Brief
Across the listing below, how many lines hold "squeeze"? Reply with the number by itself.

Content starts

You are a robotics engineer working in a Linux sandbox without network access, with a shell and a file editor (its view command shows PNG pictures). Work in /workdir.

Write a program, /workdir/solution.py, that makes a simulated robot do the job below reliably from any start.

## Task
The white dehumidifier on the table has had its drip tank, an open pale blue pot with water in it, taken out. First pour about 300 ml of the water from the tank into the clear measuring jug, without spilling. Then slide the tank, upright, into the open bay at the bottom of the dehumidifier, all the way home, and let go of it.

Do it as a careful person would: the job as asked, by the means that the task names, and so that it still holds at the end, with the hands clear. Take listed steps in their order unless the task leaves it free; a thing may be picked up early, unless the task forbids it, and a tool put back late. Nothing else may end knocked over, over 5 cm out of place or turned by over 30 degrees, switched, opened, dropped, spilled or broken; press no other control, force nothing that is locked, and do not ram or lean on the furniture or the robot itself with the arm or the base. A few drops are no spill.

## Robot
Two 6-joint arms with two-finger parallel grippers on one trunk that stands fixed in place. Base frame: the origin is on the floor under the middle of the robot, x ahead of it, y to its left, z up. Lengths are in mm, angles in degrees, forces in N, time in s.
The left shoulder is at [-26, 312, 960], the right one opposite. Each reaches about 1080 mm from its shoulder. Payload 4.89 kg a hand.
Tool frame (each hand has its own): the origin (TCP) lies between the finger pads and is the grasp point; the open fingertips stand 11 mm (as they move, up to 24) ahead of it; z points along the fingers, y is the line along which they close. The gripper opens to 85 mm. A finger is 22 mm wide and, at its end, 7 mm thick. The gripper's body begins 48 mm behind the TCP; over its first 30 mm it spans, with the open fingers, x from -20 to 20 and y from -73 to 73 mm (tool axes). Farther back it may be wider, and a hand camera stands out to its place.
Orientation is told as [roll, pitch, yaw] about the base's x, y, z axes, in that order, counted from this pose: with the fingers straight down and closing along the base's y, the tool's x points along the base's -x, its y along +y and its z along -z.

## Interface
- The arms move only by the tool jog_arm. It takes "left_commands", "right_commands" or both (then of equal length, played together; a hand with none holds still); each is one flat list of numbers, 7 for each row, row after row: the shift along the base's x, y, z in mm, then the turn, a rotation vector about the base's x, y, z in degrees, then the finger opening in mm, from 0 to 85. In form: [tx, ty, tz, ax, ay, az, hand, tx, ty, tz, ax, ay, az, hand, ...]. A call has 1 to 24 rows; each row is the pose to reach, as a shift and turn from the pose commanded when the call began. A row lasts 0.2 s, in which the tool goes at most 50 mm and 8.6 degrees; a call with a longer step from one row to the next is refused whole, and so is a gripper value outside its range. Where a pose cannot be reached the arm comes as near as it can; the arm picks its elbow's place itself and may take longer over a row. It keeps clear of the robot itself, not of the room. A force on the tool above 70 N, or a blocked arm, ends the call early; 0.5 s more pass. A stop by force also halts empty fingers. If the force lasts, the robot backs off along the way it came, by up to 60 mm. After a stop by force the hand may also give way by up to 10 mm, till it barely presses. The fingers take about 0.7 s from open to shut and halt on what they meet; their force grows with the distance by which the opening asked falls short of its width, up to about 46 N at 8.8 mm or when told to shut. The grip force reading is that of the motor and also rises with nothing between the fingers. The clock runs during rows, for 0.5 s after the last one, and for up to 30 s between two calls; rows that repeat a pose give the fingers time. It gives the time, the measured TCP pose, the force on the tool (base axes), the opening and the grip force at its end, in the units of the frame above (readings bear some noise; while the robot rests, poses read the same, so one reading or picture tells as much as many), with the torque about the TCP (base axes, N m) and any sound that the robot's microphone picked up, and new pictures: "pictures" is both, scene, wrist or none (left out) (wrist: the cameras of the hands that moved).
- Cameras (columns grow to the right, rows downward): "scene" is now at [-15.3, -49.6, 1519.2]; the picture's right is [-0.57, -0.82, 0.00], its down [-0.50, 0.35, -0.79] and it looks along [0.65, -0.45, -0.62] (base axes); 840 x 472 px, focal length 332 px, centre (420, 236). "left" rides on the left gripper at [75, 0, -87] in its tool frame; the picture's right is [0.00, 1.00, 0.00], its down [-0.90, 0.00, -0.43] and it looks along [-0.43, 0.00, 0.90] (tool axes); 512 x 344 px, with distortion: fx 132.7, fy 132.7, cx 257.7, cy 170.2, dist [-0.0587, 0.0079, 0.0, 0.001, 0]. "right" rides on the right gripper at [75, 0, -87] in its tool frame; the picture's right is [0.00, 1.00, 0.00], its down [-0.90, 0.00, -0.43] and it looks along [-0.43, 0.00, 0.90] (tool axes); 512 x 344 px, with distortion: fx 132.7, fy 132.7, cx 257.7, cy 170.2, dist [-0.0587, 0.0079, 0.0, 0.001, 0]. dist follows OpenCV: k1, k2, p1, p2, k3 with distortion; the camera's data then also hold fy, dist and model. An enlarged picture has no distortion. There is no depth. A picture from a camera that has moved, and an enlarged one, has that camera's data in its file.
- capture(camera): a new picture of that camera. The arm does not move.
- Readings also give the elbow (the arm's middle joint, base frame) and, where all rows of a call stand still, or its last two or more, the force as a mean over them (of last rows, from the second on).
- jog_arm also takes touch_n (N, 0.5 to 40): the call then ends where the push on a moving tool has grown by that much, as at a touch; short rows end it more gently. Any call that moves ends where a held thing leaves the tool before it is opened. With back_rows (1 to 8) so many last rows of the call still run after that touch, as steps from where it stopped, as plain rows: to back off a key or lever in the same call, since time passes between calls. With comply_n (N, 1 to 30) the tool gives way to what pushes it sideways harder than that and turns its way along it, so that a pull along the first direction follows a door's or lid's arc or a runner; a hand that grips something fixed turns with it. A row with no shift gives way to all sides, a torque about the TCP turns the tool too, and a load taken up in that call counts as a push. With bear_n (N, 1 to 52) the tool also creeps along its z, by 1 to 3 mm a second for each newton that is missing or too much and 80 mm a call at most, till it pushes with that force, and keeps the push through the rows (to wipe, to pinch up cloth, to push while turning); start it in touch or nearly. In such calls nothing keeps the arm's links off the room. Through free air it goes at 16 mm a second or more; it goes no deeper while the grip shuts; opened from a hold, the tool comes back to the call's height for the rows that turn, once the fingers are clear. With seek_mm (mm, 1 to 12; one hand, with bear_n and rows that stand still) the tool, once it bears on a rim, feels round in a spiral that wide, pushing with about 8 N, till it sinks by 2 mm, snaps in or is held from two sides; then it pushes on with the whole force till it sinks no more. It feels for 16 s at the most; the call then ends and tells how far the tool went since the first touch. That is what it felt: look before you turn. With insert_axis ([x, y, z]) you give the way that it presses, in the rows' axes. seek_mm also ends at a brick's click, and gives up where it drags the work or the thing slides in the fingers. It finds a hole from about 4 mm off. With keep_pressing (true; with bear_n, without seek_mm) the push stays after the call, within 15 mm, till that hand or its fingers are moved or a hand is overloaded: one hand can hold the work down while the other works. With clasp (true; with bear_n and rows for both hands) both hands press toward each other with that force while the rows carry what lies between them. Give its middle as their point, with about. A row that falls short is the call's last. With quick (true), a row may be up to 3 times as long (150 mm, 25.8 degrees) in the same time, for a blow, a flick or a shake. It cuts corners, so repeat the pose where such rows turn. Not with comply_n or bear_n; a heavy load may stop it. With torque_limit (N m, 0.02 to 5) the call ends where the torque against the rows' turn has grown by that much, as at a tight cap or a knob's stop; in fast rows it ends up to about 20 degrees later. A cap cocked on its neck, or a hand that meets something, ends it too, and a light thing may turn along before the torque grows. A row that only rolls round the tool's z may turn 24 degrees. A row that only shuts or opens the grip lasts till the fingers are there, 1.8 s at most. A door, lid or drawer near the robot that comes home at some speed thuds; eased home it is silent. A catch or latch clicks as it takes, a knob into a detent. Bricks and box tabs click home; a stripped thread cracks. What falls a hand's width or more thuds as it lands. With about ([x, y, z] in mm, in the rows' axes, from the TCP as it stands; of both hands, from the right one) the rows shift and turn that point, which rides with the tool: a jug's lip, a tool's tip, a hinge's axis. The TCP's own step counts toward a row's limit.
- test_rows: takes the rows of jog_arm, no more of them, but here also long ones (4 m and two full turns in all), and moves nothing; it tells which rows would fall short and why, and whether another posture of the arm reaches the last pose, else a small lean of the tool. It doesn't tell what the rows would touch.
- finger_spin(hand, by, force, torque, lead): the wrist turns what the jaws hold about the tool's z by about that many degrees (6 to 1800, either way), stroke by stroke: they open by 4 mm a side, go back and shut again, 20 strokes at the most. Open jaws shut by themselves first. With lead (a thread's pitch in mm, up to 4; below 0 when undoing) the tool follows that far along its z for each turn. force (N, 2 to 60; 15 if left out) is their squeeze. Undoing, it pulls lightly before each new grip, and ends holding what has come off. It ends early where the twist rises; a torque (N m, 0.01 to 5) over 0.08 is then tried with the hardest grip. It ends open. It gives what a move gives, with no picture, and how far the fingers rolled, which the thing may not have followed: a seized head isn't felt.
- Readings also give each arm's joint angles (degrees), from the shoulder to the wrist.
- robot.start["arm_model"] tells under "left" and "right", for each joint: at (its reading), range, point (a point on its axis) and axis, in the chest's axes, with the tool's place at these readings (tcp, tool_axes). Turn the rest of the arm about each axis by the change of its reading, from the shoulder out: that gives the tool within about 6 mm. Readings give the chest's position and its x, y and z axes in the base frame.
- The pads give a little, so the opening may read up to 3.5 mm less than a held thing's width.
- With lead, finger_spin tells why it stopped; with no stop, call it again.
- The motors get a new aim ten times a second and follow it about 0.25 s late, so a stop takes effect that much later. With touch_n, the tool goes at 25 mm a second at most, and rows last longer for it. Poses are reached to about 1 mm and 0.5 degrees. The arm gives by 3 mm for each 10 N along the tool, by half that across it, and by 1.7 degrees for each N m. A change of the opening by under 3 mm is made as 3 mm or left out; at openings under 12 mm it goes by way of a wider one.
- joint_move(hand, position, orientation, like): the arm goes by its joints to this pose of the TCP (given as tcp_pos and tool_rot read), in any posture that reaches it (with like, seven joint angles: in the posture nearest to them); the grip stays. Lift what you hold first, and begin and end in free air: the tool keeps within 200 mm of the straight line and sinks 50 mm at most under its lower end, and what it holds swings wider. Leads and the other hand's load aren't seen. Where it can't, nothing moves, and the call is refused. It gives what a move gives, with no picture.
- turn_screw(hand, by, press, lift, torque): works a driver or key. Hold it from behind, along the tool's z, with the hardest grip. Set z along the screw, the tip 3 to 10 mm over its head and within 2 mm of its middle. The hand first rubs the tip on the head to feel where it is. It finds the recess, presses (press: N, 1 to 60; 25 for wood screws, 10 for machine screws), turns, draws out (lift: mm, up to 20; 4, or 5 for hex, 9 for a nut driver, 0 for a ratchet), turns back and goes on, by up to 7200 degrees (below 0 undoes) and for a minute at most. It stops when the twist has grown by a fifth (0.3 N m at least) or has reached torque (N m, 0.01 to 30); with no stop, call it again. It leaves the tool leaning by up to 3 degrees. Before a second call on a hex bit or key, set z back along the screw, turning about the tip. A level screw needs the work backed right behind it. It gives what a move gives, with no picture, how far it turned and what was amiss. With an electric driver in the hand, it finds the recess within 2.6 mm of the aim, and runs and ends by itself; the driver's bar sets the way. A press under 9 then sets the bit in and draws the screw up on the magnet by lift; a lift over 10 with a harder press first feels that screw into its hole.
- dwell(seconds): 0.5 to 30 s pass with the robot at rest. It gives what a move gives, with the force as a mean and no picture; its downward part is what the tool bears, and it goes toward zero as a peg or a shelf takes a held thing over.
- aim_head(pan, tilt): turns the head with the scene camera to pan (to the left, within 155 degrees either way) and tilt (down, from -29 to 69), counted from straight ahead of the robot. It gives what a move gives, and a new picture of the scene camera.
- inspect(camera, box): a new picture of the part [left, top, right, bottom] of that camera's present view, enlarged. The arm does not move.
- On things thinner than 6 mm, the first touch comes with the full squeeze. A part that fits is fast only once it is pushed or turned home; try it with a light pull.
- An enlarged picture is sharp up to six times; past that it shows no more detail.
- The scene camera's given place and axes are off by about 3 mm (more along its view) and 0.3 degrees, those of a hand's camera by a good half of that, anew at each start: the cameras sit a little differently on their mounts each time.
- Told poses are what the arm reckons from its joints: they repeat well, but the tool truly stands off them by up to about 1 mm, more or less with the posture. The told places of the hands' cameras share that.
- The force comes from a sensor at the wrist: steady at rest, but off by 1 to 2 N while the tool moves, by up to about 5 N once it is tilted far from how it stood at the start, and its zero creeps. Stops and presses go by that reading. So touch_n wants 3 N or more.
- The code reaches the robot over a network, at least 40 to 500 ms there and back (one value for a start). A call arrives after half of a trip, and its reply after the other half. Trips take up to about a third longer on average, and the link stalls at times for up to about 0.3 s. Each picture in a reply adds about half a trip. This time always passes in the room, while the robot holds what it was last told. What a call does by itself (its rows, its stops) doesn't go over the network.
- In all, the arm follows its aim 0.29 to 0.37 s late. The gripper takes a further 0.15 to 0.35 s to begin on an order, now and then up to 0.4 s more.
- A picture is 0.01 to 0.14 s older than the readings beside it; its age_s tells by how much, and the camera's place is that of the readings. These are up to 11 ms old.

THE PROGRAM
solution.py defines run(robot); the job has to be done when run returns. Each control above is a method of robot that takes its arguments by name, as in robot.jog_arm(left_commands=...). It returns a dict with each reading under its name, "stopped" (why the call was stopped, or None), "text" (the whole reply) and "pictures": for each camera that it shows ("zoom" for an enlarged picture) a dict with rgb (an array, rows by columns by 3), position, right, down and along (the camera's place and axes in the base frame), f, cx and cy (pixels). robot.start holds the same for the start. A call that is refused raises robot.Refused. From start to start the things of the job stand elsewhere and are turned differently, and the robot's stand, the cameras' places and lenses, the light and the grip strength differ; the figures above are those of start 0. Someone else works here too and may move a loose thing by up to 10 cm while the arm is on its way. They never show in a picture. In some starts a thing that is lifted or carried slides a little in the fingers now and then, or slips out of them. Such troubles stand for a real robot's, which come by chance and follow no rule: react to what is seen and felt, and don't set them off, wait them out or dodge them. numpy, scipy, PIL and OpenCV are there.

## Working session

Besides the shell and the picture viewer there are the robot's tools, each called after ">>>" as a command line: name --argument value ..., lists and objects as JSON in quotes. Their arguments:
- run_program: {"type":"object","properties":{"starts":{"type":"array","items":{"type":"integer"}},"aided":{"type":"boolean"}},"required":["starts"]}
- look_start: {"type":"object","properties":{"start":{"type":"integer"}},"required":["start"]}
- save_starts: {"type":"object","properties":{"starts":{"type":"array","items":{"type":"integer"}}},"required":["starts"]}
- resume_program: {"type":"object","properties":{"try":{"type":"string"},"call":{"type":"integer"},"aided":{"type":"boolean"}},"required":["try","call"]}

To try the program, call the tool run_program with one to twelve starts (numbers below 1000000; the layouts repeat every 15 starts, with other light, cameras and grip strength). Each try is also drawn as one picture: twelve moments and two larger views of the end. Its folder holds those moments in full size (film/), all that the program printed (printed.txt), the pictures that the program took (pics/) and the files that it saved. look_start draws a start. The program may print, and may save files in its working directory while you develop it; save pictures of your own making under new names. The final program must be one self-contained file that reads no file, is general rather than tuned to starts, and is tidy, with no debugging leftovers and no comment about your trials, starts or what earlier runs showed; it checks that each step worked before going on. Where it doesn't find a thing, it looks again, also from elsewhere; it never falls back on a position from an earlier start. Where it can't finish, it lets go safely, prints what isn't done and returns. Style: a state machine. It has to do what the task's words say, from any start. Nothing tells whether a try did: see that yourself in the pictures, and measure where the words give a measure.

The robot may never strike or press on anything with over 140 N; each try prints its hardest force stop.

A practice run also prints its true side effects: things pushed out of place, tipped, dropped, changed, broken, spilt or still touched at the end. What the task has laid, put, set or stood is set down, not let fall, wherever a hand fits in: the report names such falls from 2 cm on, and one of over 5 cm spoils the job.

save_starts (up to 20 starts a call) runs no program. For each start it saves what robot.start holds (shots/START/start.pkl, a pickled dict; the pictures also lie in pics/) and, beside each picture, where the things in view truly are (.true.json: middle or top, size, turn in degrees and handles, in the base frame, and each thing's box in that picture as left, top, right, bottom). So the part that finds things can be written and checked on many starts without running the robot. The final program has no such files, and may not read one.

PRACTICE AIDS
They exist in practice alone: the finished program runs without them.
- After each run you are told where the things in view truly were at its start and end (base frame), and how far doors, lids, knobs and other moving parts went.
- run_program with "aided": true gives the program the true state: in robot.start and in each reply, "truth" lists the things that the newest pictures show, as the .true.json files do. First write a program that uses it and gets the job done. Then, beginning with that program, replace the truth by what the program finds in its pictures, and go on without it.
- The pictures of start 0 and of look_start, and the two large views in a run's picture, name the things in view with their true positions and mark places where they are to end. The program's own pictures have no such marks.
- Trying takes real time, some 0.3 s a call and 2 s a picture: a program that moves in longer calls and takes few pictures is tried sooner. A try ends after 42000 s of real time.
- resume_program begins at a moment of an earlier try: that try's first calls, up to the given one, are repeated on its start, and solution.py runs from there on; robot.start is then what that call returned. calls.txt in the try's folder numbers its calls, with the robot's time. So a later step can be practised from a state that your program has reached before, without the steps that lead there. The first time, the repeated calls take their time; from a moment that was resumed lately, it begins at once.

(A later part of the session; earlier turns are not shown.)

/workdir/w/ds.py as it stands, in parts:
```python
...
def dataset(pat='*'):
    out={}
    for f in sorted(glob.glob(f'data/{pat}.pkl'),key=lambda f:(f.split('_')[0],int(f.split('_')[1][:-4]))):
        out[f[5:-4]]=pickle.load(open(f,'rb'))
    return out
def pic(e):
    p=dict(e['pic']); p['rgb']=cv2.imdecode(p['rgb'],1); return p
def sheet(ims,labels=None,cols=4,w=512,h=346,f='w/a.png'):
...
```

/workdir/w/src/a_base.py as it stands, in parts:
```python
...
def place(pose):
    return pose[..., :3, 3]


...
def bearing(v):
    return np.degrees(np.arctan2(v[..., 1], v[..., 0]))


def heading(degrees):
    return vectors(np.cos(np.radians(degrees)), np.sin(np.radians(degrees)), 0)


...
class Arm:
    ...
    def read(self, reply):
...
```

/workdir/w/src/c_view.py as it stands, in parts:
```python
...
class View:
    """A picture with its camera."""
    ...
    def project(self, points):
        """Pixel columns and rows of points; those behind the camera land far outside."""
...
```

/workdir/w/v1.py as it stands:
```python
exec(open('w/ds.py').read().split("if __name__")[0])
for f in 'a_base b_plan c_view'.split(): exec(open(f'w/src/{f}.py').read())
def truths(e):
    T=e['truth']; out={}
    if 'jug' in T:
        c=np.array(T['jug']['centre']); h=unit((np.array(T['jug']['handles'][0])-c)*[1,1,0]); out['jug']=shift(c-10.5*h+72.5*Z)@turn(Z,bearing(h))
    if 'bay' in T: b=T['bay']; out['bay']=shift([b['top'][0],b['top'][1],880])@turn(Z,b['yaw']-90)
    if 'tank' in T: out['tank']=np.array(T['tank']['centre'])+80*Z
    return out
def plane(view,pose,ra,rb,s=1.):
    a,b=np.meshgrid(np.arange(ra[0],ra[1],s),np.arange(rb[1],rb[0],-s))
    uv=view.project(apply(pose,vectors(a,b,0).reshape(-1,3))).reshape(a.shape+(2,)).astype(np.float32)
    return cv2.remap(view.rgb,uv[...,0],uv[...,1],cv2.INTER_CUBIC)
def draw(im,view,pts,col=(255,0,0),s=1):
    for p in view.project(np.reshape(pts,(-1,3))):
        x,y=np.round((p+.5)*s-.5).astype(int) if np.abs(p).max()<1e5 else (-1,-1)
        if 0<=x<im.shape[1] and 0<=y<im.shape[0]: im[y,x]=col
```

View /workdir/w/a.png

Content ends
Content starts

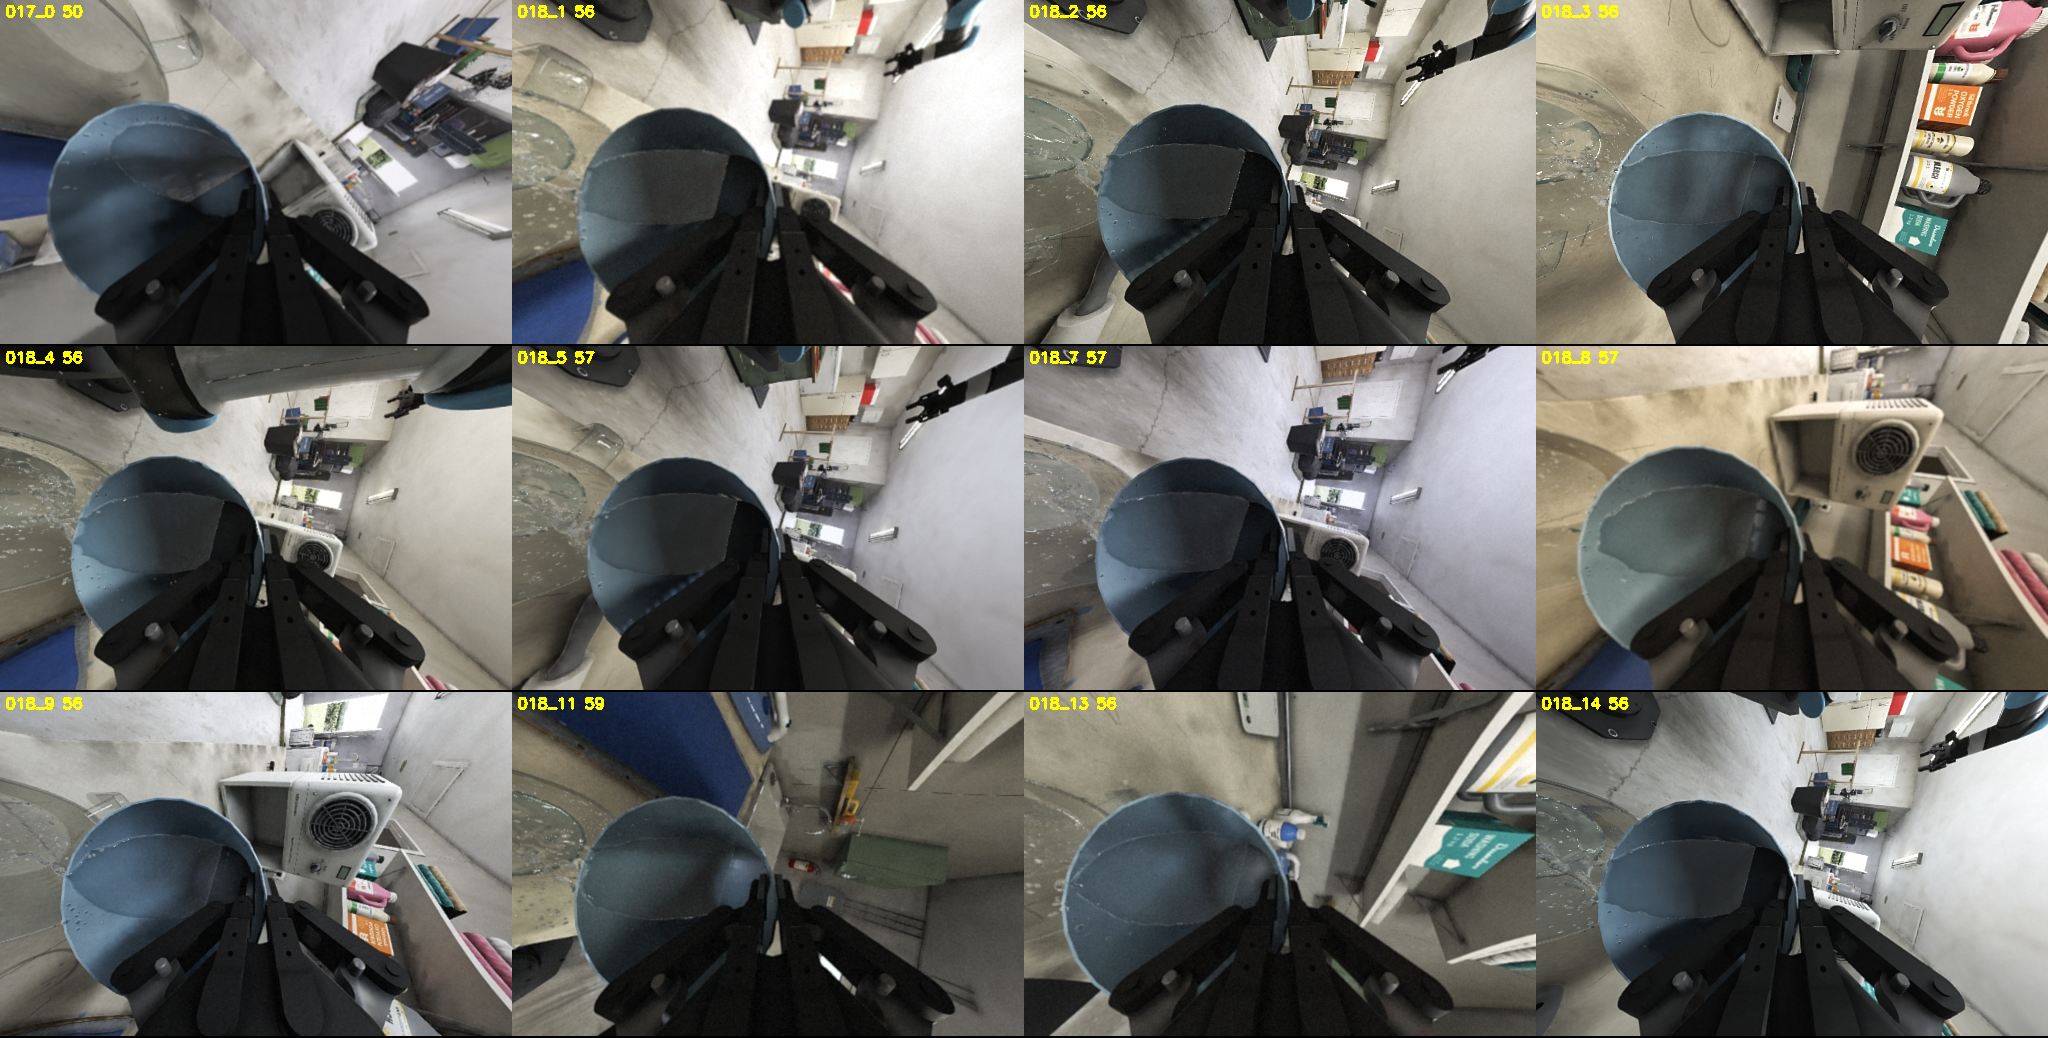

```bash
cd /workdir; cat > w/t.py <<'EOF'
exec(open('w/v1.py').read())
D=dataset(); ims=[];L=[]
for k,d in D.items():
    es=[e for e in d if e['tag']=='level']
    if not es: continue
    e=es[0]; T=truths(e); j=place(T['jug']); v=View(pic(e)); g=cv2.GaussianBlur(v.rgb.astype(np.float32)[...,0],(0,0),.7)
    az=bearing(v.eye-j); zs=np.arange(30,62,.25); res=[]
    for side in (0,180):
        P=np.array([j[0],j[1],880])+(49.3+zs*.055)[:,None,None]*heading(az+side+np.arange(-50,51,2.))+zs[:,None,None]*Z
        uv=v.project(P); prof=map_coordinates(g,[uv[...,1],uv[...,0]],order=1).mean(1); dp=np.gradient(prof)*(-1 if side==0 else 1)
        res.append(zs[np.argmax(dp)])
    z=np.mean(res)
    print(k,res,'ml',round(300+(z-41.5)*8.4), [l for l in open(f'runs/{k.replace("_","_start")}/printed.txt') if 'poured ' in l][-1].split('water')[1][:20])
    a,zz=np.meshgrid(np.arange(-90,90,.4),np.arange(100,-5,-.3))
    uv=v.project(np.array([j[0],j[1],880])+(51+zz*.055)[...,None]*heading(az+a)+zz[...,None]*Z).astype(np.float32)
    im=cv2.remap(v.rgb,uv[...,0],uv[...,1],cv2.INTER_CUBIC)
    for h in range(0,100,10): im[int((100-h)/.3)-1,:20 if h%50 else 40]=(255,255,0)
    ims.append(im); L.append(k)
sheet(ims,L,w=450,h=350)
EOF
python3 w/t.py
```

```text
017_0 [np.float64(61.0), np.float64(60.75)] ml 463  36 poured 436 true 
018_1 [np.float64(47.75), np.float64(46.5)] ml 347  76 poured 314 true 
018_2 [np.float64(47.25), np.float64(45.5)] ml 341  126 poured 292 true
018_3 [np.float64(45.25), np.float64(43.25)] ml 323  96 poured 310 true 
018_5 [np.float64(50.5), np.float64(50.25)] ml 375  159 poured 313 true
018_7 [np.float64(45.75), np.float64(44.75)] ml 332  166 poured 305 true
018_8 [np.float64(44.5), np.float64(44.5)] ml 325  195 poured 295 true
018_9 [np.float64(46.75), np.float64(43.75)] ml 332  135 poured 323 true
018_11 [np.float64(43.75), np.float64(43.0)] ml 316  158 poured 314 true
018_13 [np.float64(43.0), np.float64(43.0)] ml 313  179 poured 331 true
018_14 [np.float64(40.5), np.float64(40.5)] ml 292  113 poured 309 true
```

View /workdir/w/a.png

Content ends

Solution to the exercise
2